ALAN MEW has been involved in an anxious countdown to the DGM Barbados Open - first event on the European Seniors Tour calendar for 2005.

The 53-year-old Stoneham golfer ambitiously flew out to the Caribbean last week even though he was just 12th reserve for the Barbados event.

But drop-outs from the original entry list have given Mew reason to believe he might yet make the starting line-up for tomorrow's event at the Royal Westmoreland club.

If the former Hampshire champion from Southampton, pictured, misses out, his long journey won't be in vain because his entry has been confirmed for the Tobago Plantations Championship the following week.

That's the event which is closest to Mew's heart because he was born in Trinidad and Tobago in 1952 when his English father worked out there.

He grew up there and even turned professional there before returning to England to become one of the finest amateur golfers in the south - an accolade he earned with three wins in the English Mid Amateur Championship.

This will be Mew's third season on the European Seniors Tour and it's one in which he seeks to finally establish himself on the ever-expanding over 50s circuit.

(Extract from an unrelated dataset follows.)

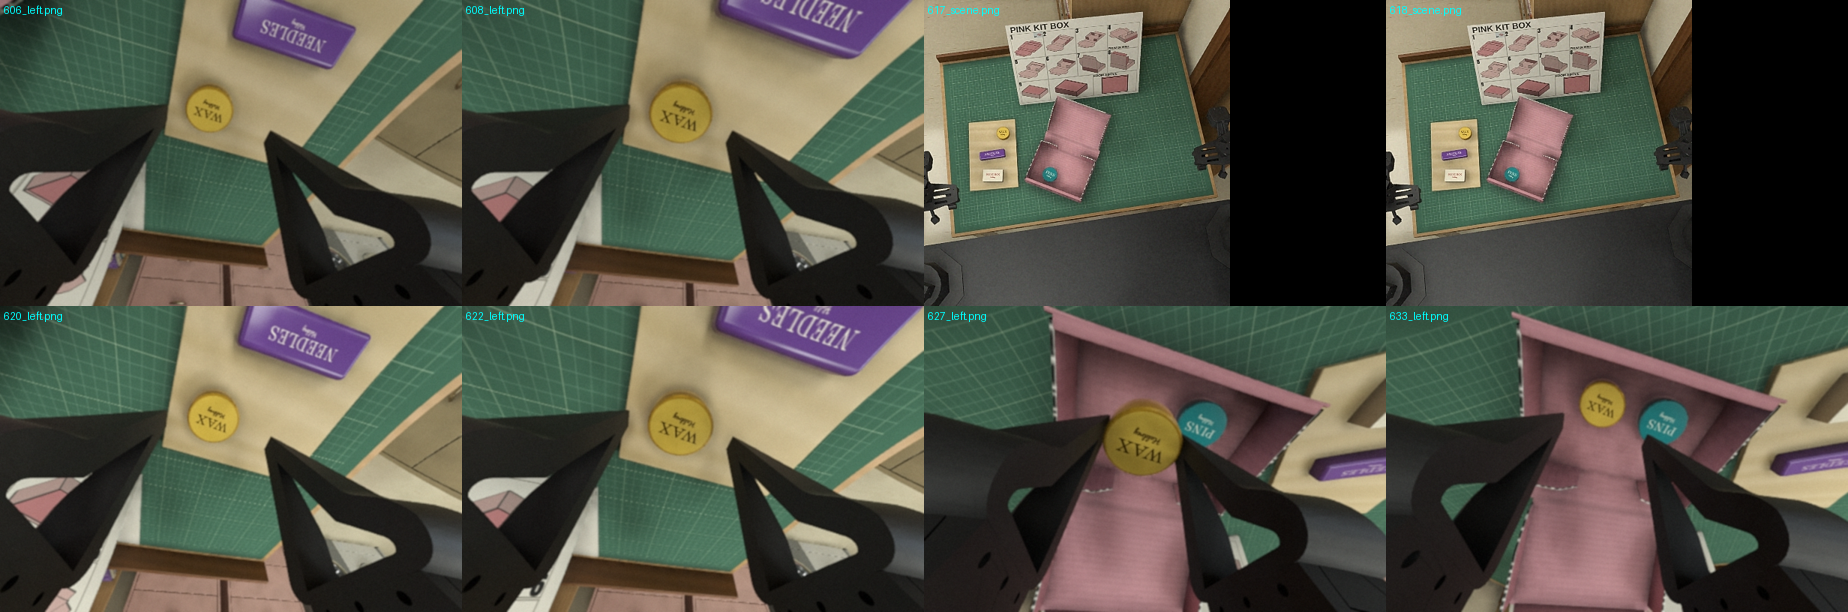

For the last two years he's finished 50th in the order of merit which means he only has a conditional card and is not exempt for all the high-ranking tournaments like the British Seniors Open.

Yet he's already led a couple of tournaments in his short time in Europe and last year achieved top ten finishes in the Scottish Open and the Estoril Seniors Open.

He has earned less than 70,000 euros in two years, which means you'll find him doing building work around Southampton through the winter to subsidise his golf.

Mew, married with two daughters, practises at Stoneham and is in a confident mood going into the new season.

He doesn't need to look too far to realise that his goals are attainable. Two former Hampshire club professionals, John Morgan and Bob Cameron, are now very much a part of the European establishment.

Cameron, who worked his way up through the Hampshire junior teams, won twice in 2004 to finish seventh on the Seniors' order of merit, while former Stoneham professional Morgan, who now lives in West Kirby, is five times a winner on the tour.